China Petroleum, known as Sinopec, declined 4.8 percent in Shanghai and 3.6 percent in Hong Kong. PetroChina lost 2.2 percent in Shanghai and 2.2 percent in Hong Kong.
China’s weakest economic growth in almost a quarter century is spurring record exports of diesel that threaten the profitability of Asian refiners. The return from making the fuel may average $17.48 a barrel in 2014, 2 percent less than in 2013 and the lowest in four years, according to KBC Energy Economics, a consultant based in Walton-On-Thames, England. China will more than double shipments this year, ICIS-C1 Energy estimates.
Official data over the weekend showed the steepest slide in exports since 2009 and the slowest inflation in 13 months, highlighting the challenges for Premier Li Keqiangin achieving this year’s target of 7.5 percent. Li is due to speak to the media tomorrow when the annual meeting of the National People’s Congress concludes.
China’s central bank will lower lenders’ reserve-requirement ratios by half a percentage point in the second quarter and a further 50 basis points in the third quarter because of increased downside risks for the economy, according to Nomura Holdings Inc.

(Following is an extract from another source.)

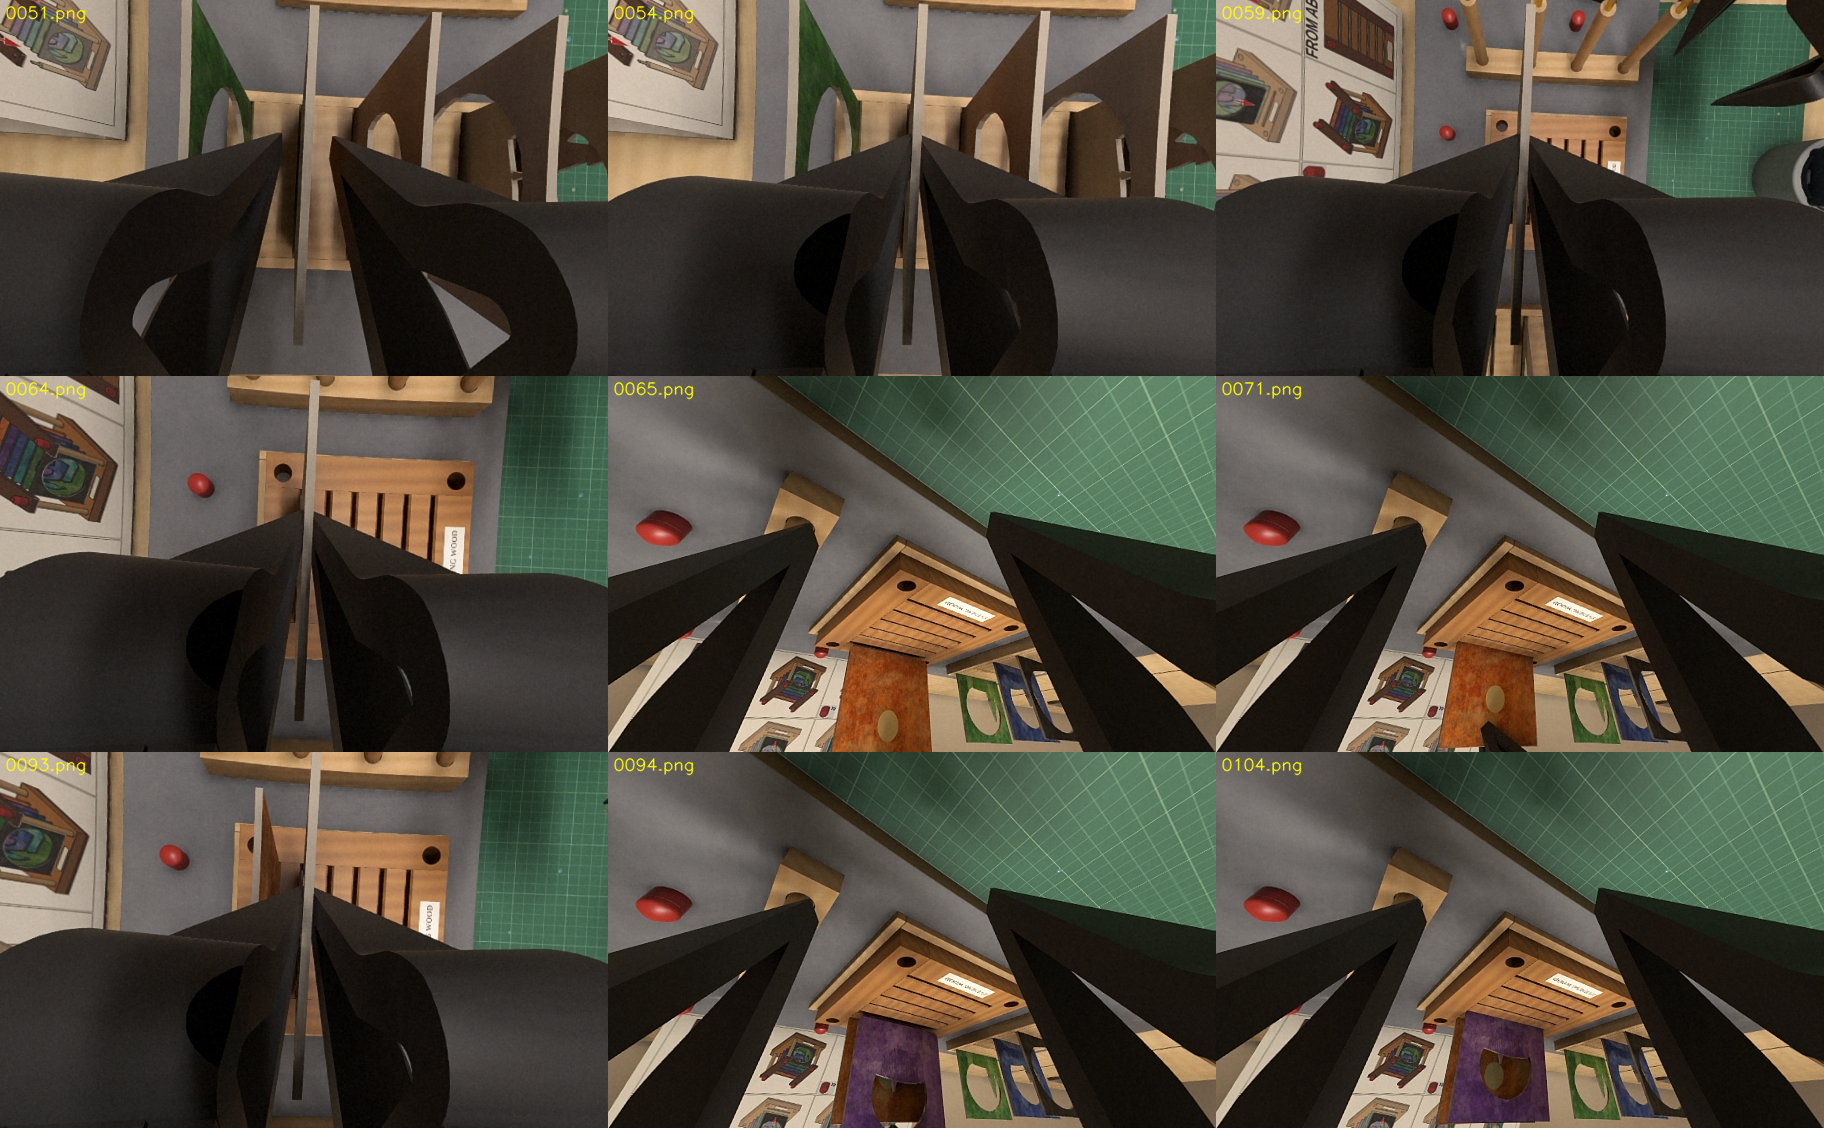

China Citic Bank surged 10 percent to 5.47 yuan in Shanghai. The lender, Tencent and Zhongan Online Property and Casualty Insurance Co. plan to offer one million Weixin virtual credit cards initially, according to an e-mailed statement. Alibaba.com Ltd. said yesterday China Citic Bank will offer one million cards on Alipay wallet next week.
Bank of Beijing Co., which said last month it planned to work with smartphone maker Xiaomi Corp. on mobile payments, climbed 3.1 percent to 7.29 yuan.
Investor scrutiny of China’s onshore bond market is mounting after Chaori Solar said March 4 it would only be able to pay 4 million yuan ($653,000) of an 89.8 million yuan coupon payment due yesterday. Chaori Solar’s failure to pay has stoked speculation more companies may miss debt deadlines also.
Baoding Tianwei Baobian Electric Co.’s bonds and shares were suspended from trading yesterday after the Chinese electrical equipment maker said it reported losses for a second year running.
“For some investors who have already been deeply worried about a ‘Bear Stearns Moment’ or an imminent ‘Lehman Moment,’ this could be perceived as another snowflake to trigger an avalanche,” Bank of America Corp. economist Lu Ting wrote in a report. “We do see a significant rise in bond and trust defaults, but we see little chance of systematic credit crunch and growth hard landing.”
The yuan has weakened 1.4 percent against the dollar this year, the second-worst performer out of 12 Asian currencies tracked by Bloomberg. The currency slipped for a fourth day, losing 0.1 percent to 6.14 today.